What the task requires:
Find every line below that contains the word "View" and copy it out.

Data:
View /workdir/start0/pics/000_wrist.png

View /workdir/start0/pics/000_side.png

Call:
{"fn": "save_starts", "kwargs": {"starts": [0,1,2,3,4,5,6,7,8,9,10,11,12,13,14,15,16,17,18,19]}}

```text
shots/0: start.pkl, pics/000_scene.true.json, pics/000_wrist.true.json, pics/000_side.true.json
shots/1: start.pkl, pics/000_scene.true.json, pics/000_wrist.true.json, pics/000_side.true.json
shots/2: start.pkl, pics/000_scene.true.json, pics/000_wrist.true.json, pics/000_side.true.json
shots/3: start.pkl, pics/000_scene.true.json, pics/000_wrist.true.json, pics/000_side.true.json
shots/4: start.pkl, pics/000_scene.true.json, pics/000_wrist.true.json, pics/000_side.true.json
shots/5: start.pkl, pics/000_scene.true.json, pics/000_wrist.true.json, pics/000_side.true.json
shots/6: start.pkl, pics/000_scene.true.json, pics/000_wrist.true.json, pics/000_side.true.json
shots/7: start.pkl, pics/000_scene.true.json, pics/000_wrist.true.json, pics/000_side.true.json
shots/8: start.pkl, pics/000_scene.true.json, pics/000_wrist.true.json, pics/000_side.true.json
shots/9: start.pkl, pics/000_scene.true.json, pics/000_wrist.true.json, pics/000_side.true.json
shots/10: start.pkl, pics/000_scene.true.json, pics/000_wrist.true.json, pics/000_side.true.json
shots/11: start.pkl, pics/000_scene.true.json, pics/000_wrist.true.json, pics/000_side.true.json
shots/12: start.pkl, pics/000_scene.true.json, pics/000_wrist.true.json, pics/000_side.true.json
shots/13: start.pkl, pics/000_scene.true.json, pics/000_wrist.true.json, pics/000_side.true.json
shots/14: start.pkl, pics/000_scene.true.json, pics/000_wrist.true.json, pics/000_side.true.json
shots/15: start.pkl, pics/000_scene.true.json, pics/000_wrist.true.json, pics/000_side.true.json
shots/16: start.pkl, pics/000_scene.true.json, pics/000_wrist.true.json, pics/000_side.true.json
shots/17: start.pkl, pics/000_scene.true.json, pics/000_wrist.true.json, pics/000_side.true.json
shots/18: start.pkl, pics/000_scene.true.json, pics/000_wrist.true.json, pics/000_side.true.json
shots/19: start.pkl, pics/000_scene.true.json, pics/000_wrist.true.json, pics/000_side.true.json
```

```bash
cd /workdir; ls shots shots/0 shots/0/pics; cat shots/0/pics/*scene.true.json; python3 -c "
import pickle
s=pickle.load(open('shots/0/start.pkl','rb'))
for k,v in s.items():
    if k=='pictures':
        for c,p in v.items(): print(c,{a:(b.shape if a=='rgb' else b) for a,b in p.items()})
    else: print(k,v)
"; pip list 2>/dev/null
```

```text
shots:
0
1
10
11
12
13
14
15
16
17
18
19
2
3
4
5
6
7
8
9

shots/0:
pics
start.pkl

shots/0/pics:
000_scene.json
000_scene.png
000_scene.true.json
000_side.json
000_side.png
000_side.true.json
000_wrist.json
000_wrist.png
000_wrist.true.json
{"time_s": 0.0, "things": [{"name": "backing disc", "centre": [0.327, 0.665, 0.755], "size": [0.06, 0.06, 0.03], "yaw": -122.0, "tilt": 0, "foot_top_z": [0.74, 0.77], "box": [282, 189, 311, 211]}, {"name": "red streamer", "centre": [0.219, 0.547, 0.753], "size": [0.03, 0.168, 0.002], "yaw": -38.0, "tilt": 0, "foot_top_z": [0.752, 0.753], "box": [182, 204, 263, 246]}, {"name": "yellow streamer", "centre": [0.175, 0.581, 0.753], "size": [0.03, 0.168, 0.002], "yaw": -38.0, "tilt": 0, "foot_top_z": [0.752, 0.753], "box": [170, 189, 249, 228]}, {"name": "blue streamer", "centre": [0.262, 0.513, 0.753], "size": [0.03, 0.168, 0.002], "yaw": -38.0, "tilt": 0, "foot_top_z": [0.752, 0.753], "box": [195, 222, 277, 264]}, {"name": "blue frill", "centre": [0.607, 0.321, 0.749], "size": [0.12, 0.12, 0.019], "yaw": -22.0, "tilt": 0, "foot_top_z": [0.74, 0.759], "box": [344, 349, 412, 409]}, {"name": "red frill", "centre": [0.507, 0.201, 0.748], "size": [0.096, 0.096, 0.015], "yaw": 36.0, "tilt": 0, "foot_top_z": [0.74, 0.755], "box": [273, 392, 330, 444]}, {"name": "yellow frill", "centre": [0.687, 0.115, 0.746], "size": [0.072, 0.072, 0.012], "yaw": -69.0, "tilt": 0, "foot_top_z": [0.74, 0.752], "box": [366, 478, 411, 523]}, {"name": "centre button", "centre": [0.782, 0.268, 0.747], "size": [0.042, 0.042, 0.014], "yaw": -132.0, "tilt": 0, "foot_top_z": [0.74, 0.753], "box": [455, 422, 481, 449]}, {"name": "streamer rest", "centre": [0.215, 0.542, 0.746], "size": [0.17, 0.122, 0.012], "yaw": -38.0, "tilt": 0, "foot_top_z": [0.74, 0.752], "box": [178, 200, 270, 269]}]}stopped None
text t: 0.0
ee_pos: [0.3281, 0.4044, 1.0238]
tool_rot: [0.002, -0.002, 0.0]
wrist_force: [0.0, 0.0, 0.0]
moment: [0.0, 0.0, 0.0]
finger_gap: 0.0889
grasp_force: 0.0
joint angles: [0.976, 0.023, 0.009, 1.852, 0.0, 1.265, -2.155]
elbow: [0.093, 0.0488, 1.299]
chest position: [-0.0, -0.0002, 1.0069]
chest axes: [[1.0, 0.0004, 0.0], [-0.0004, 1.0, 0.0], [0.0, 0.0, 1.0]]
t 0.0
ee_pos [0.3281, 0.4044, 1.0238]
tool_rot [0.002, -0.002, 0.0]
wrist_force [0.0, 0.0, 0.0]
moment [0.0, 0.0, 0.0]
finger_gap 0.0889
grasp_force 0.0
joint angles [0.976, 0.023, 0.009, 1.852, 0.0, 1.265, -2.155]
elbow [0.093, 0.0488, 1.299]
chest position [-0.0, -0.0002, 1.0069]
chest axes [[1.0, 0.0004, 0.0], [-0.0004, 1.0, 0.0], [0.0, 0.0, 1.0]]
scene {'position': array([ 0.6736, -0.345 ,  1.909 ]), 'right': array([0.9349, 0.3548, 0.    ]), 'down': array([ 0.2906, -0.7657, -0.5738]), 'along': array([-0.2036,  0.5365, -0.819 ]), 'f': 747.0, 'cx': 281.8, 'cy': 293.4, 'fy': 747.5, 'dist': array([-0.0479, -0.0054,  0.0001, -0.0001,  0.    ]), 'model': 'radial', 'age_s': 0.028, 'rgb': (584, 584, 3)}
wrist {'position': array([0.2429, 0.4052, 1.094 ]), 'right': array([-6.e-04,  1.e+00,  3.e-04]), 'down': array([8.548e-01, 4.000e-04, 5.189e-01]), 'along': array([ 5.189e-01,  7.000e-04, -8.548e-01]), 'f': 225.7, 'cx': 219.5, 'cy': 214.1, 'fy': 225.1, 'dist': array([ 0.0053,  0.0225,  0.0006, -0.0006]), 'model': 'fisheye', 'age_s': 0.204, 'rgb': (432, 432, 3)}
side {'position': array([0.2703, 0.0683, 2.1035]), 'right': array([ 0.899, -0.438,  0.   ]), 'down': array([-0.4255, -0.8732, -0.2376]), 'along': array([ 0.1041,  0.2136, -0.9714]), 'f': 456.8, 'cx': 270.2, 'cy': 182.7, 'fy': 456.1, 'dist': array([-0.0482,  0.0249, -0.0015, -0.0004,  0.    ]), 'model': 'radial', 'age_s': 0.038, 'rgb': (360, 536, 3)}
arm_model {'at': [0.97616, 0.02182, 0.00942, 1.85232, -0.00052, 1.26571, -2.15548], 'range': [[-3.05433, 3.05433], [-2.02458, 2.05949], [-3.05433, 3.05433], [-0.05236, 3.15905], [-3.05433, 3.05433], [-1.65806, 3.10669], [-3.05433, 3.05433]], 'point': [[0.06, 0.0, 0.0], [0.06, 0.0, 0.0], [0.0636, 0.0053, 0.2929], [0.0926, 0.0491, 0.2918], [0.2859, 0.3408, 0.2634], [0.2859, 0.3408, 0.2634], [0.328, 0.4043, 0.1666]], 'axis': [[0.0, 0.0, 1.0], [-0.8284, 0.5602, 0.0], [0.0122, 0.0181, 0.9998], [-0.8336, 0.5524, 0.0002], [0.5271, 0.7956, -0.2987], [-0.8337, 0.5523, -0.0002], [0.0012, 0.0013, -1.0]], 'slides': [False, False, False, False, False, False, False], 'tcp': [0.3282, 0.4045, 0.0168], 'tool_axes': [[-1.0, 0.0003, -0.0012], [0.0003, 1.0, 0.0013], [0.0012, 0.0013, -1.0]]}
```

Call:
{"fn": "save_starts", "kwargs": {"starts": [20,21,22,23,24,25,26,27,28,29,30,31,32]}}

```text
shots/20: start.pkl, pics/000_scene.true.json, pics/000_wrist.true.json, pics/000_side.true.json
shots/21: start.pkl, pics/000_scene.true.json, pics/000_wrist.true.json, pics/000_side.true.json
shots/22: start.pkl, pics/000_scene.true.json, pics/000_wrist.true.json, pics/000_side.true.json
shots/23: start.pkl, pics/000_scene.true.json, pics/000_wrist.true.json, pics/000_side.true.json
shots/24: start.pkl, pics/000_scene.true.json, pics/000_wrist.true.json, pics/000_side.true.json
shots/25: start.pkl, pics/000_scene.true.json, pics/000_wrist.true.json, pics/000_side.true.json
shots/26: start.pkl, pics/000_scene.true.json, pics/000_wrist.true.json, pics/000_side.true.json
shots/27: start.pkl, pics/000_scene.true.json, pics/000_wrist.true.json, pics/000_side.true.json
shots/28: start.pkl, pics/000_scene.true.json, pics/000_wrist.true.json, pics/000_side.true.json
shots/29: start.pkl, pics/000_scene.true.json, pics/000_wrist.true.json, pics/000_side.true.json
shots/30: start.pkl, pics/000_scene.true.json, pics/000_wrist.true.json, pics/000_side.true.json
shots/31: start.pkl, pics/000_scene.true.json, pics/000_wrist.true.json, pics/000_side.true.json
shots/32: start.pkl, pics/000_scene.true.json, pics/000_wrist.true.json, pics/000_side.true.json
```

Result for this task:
View /workdir/start0/pics/000_wrist.png
View /workdir/start0/pics/000_side.png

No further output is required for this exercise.